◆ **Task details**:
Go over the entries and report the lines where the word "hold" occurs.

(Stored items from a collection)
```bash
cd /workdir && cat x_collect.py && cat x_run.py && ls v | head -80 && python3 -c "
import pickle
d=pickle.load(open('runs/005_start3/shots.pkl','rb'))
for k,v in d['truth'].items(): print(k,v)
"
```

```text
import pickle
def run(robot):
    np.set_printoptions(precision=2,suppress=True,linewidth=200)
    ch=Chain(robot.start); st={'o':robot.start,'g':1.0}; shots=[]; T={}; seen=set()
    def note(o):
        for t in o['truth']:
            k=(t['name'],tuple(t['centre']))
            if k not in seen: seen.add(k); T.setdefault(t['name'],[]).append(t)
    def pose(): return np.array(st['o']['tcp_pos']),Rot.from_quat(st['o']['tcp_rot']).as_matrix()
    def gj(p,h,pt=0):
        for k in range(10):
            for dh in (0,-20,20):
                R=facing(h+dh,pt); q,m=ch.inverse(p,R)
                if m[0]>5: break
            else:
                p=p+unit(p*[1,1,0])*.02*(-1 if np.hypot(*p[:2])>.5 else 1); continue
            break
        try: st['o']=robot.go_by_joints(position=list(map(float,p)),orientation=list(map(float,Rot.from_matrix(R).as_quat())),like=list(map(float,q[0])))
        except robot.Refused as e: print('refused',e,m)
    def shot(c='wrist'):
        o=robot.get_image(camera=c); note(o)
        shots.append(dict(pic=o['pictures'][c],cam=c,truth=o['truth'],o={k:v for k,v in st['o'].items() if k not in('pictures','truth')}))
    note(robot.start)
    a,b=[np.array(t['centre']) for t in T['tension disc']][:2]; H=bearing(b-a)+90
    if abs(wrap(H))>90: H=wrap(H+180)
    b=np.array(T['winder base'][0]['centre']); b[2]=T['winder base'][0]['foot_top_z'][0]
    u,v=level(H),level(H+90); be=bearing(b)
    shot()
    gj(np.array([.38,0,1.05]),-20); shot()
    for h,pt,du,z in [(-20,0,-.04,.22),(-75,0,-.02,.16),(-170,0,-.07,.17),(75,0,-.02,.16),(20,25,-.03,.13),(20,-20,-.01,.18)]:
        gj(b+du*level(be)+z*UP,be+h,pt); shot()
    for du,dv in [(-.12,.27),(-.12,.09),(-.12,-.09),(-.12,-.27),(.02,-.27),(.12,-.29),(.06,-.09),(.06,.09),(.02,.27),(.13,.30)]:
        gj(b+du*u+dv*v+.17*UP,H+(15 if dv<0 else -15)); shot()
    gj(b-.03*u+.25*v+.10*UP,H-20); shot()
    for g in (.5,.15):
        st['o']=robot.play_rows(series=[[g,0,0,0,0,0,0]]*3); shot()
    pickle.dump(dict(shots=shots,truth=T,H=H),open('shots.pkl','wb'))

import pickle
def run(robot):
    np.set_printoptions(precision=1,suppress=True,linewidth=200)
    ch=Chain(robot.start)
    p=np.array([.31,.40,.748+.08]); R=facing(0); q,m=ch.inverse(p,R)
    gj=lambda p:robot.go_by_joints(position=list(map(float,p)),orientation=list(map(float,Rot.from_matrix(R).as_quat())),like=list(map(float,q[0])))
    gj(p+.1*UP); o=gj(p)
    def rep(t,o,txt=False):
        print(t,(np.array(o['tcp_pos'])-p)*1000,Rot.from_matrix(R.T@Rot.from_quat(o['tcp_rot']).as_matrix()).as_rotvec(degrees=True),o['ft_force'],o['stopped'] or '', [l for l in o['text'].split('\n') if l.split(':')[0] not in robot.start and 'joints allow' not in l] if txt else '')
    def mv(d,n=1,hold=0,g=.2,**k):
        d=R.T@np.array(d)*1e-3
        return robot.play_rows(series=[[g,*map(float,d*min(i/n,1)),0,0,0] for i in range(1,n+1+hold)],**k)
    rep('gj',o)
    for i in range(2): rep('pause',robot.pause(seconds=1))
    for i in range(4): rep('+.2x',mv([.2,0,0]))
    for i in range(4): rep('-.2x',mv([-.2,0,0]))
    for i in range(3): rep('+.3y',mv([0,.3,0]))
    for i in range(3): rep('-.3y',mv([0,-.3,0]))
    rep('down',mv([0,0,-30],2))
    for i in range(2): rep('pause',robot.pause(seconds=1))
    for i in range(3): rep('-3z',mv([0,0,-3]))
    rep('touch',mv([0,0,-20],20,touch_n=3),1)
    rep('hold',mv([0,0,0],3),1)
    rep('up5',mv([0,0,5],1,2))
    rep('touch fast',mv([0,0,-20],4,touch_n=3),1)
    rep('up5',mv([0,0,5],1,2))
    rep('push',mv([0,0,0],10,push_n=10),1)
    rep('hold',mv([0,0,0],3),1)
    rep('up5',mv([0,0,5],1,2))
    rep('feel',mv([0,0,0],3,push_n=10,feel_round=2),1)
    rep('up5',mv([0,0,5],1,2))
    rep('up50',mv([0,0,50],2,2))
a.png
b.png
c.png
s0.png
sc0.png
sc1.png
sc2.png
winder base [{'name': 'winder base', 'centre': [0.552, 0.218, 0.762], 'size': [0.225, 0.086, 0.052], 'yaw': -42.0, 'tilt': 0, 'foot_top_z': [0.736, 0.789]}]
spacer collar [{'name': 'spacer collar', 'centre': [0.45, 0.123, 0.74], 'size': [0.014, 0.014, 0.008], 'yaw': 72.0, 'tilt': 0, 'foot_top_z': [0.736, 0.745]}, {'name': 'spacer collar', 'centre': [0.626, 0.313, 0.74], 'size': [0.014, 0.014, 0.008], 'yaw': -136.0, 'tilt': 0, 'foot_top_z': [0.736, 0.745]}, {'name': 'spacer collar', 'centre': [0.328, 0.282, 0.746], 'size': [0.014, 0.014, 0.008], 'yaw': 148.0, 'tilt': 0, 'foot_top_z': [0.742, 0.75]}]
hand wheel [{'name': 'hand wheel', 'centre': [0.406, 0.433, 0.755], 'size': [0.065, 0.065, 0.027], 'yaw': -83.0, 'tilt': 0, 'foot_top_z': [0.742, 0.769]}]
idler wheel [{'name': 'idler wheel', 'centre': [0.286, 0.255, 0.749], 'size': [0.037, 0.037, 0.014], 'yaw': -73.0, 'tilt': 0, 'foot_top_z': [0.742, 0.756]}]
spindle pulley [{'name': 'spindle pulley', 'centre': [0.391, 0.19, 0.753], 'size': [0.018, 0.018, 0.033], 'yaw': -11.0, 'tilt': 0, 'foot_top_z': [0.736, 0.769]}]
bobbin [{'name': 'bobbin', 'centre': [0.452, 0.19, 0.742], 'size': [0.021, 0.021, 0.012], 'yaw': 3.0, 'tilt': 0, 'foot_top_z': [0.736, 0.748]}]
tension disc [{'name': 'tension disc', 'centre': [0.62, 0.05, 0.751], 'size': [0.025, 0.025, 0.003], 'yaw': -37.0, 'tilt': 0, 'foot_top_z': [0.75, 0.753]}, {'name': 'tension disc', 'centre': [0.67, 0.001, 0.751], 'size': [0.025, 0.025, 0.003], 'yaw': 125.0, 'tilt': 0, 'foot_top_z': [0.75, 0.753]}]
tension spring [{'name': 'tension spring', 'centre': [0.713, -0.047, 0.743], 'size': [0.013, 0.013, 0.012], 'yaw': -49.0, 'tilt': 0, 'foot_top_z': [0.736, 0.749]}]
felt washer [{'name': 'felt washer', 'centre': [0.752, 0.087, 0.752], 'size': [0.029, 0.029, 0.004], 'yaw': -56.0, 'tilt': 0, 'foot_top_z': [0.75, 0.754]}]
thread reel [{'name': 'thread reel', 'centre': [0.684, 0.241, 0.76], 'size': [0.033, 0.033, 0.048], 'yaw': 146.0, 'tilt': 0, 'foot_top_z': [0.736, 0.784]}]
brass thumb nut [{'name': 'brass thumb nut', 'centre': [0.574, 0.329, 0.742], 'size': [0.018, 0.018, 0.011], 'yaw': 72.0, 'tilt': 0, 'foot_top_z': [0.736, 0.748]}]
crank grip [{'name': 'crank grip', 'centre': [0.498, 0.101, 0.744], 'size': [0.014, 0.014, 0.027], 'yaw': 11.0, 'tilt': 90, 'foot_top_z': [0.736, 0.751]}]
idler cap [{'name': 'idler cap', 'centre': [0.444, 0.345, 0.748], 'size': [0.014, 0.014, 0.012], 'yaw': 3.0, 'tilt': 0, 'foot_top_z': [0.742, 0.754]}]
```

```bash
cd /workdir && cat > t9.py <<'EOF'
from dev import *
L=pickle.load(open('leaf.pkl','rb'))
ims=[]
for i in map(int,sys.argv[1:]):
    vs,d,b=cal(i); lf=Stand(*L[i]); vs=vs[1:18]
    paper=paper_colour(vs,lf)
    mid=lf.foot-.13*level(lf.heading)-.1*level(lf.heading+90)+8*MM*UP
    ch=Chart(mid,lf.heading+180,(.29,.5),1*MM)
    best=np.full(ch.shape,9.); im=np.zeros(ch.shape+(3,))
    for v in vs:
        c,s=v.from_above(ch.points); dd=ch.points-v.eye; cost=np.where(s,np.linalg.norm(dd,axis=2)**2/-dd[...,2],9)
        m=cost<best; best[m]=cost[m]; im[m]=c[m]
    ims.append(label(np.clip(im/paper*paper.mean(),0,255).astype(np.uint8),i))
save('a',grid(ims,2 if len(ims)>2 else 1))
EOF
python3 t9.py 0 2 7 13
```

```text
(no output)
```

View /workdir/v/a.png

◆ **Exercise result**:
    def mv(d,n=1,hold=0,g=.2,**k):
        return robot.play_rows(series=[[g,*map(float,d*min(i/n,1)),0,0,0] for i in range(1,n+1+hold)],**k)
    rep('hold',mv([0,0,0],3),1)
    rep('hold',mv([0,0,0],3),1)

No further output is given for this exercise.